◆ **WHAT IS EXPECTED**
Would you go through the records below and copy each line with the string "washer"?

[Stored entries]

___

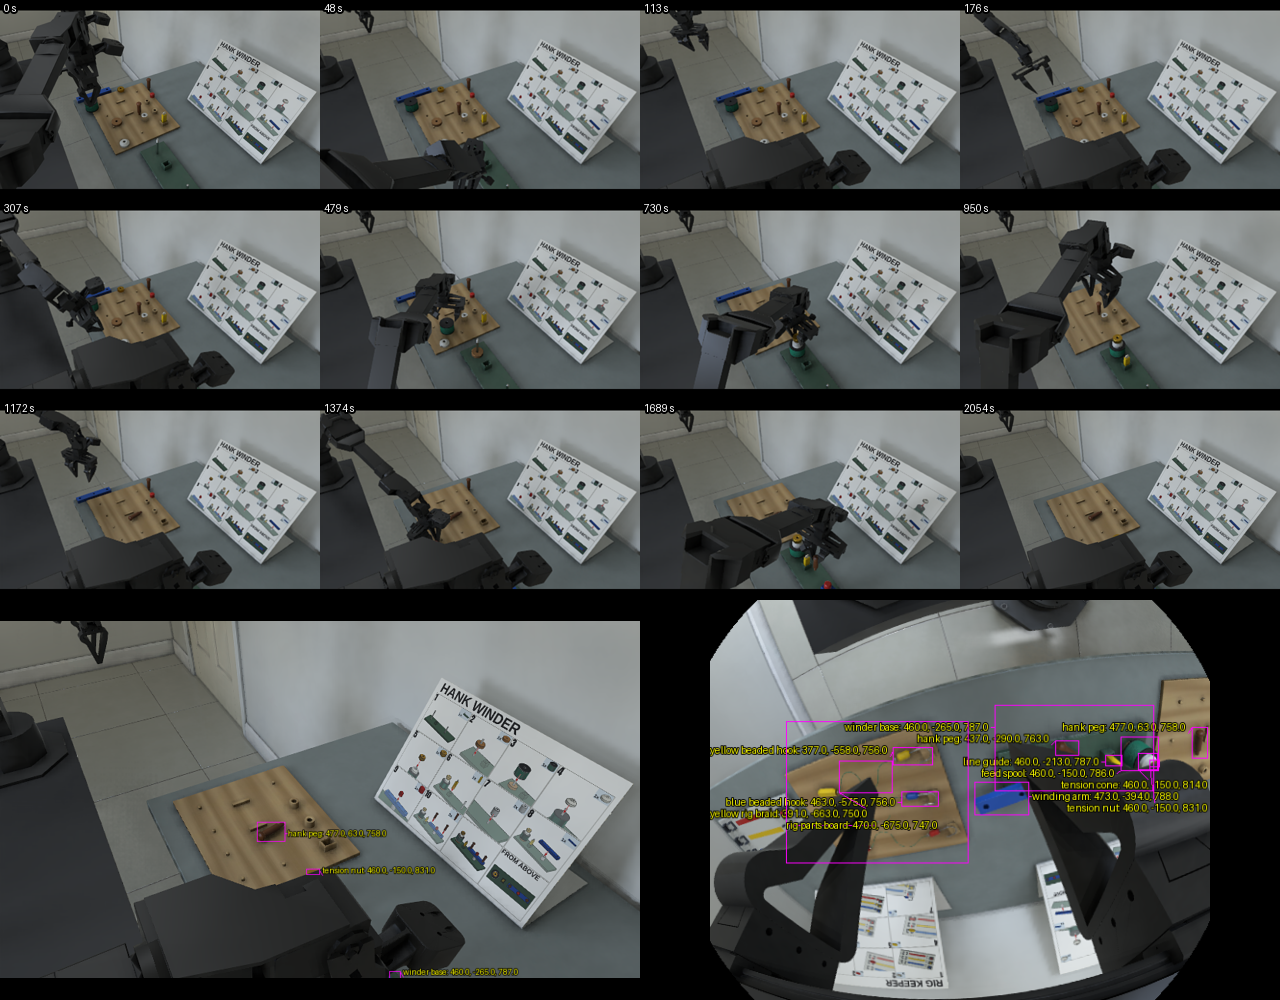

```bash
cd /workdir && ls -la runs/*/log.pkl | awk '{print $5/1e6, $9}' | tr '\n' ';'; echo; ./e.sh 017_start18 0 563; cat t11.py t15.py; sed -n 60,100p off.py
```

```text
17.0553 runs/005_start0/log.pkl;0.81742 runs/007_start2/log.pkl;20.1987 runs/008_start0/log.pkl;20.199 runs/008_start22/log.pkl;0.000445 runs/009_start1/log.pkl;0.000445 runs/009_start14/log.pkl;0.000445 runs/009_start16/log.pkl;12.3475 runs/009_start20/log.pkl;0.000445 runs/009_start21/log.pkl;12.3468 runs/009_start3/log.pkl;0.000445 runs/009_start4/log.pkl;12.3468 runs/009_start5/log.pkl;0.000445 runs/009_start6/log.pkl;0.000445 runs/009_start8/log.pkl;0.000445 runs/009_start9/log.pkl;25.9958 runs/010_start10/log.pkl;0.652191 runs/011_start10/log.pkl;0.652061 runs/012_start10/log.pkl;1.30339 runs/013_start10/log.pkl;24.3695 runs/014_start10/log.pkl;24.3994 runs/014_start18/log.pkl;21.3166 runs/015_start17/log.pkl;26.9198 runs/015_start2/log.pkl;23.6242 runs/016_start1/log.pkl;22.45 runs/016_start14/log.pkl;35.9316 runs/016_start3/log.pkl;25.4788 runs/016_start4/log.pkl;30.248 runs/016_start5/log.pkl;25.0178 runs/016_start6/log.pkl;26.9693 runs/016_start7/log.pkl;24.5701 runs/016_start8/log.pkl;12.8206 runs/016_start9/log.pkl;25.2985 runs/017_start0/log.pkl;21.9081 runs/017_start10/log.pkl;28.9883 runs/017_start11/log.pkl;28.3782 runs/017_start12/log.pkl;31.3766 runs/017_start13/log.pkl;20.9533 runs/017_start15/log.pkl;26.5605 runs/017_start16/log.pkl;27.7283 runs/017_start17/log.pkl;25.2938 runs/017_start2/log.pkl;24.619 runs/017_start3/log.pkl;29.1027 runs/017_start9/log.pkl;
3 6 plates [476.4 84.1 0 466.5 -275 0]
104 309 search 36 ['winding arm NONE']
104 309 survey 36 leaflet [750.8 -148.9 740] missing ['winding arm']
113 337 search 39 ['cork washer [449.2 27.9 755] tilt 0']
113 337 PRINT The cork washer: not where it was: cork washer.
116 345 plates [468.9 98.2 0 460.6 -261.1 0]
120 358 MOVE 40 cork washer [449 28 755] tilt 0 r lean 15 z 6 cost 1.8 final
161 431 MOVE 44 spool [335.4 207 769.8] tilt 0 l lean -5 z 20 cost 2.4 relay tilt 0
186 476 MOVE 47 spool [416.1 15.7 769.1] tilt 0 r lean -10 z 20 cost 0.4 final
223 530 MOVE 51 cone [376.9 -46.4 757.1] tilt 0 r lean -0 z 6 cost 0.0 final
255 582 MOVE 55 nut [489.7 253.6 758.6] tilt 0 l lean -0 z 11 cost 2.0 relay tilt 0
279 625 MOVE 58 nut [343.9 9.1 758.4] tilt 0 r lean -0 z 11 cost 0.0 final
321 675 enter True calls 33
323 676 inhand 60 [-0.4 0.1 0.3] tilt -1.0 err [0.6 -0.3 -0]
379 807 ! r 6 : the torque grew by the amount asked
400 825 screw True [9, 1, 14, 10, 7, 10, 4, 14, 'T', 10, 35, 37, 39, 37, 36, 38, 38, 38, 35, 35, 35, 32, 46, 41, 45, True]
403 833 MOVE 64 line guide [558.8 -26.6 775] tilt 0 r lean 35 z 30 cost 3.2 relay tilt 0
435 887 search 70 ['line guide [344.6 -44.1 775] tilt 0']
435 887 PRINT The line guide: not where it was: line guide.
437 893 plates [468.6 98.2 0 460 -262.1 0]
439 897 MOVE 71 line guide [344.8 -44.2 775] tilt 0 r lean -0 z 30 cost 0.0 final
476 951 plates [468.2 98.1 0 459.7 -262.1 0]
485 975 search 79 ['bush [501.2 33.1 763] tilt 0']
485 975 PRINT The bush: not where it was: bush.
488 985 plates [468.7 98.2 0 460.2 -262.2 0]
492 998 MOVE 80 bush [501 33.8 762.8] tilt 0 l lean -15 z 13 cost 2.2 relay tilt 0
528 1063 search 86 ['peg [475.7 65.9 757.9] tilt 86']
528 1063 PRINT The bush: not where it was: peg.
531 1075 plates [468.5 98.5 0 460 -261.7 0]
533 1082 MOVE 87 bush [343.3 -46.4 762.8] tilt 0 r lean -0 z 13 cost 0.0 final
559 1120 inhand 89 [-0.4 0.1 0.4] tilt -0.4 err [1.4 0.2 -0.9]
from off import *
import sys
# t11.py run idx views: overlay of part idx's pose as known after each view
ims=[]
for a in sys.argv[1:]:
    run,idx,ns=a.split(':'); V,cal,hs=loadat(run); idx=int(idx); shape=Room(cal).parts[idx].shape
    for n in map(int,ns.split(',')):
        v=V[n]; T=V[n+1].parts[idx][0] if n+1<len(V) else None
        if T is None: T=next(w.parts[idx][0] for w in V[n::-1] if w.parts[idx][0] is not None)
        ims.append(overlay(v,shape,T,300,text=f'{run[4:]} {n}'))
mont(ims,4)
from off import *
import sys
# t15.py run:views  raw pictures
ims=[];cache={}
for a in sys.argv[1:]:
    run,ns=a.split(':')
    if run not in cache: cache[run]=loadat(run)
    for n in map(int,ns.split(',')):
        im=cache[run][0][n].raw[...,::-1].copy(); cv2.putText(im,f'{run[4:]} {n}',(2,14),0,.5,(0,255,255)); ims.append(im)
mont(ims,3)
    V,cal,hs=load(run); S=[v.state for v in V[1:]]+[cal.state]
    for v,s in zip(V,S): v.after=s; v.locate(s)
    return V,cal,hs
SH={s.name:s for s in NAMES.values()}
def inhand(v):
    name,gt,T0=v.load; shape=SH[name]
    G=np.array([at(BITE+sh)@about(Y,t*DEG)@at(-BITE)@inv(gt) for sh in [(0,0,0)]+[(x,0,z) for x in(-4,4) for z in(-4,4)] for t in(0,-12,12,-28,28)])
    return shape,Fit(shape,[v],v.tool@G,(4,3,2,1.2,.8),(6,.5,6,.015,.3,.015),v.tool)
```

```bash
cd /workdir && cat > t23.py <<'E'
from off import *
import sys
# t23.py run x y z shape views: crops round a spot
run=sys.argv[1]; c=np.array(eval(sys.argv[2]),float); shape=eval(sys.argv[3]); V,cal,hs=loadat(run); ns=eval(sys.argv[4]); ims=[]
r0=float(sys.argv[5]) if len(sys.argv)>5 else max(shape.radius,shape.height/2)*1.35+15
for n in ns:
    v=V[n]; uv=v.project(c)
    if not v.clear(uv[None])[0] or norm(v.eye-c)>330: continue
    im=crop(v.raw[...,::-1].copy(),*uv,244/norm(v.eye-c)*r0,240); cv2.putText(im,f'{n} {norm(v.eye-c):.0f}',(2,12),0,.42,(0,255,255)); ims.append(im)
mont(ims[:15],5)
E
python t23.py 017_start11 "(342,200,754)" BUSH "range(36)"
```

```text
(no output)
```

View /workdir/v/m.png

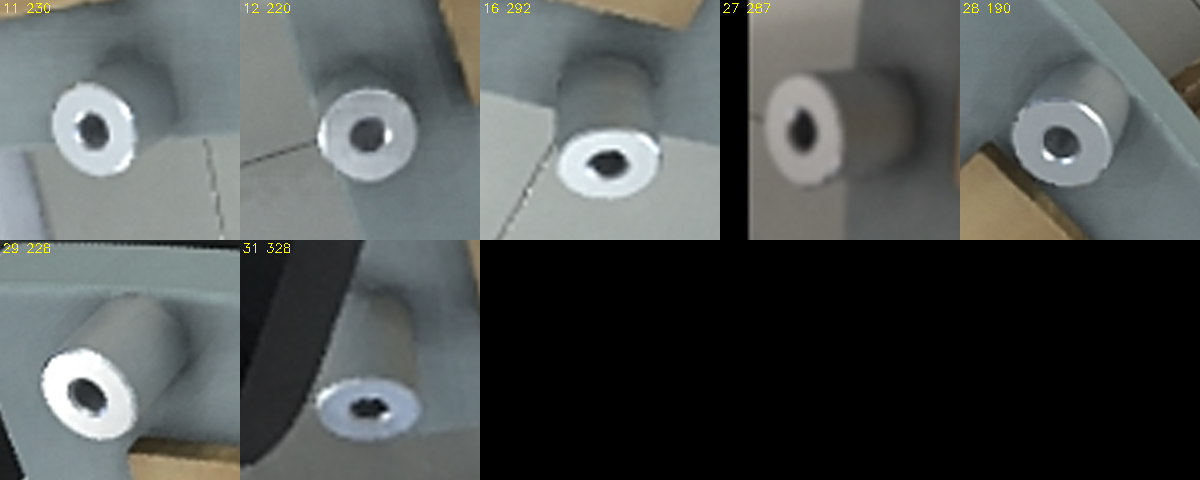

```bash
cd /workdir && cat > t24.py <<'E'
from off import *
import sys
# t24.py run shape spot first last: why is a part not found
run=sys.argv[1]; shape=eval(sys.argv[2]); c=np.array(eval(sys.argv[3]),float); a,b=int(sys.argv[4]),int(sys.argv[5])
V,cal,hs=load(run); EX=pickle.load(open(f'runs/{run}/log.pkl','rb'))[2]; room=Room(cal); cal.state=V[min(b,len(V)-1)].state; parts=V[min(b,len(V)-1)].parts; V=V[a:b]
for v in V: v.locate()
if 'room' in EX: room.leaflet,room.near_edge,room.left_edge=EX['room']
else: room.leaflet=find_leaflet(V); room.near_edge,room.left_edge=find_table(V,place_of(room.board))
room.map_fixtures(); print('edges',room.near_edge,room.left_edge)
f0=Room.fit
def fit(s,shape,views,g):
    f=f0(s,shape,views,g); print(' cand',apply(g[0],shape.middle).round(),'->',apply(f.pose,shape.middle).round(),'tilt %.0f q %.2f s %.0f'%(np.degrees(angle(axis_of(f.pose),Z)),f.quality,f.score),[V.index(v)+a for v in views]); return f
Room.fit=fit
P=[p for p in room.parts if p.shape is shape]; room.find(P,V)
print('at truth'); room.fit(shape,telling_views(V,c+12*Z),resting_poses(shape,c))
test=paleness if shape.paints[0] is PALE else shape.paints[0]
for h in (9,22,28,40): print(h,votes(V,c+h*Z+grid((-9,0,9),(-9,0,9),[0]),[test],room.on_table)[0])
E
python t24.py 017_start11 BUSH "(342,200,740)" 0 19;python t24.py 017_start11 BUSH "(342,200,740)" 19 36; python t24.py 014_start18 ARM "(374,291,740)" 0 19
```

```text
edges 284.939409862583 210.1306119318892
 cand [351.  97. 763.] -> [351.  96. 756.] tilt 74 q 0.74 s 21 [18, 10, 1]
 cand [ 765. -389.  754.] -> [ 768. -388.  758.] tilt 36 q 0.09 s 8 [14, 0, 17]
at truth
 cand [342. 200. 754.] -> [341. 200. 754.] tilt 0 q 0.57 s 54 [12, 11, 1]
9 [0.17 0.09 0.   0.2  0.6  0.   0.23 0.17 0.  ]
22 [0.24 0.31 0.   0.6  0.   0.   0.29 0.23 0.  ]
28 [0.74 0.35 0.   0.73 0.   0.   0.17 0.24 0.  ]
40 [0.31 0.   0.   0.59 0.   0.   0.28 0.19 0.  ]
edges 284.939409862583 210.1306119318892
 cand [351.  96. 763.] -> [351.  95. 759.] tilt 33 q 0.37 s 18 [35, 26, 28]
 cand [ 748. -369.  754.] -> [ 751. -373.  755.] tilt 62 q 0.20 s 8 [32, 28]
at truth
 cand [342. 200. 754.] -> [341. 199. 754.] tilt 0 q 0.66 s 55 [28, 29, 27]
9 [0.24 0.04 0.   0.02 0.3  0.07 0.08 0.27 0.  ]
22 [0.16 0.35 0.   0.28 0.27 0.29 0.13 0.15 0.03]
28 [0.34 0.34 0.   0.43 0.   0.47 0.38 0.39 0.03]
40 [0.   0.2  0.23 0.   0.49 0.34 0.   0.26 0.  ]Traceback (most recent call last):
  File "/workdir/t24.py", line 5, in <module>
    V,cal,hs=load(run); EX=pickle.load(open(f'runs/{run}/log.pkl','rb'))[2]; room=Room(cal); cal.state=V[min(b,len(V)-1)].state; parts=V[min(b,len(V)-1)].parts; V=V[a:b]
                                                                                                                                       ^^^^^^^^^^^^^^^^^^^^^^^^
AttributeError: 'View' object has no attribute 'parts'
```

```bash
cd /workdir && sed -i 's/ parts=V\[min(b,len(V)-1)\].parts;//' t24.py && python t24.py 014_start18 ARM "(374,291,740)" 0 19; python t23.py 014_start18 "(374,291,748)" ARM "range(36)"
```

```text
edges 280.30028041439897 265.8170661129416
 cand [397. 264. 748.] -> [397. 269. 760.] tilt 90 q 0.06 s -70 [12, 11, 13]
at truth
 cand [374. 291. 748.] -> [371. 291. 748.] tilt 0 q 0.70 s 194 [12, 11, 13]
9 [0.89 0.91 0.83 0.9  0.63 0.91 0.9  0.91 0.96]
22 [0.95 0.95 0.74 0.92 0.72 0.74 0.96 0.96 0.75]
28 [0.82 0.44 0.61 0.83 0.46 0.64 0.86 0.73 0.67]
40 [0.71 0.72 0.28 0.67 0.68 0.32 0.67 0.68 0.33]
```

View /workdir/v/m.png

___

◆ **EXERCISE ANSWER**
113 337 search 39 ['cork washer [449.2 27.9 755] tilt 0']
113 337 PRINT The cork washer: not where it was: cork washer.
120 358 MOVE 40 cork washer [449 28 755] tilt 0 r lean 15 z 6 cost 1.8 final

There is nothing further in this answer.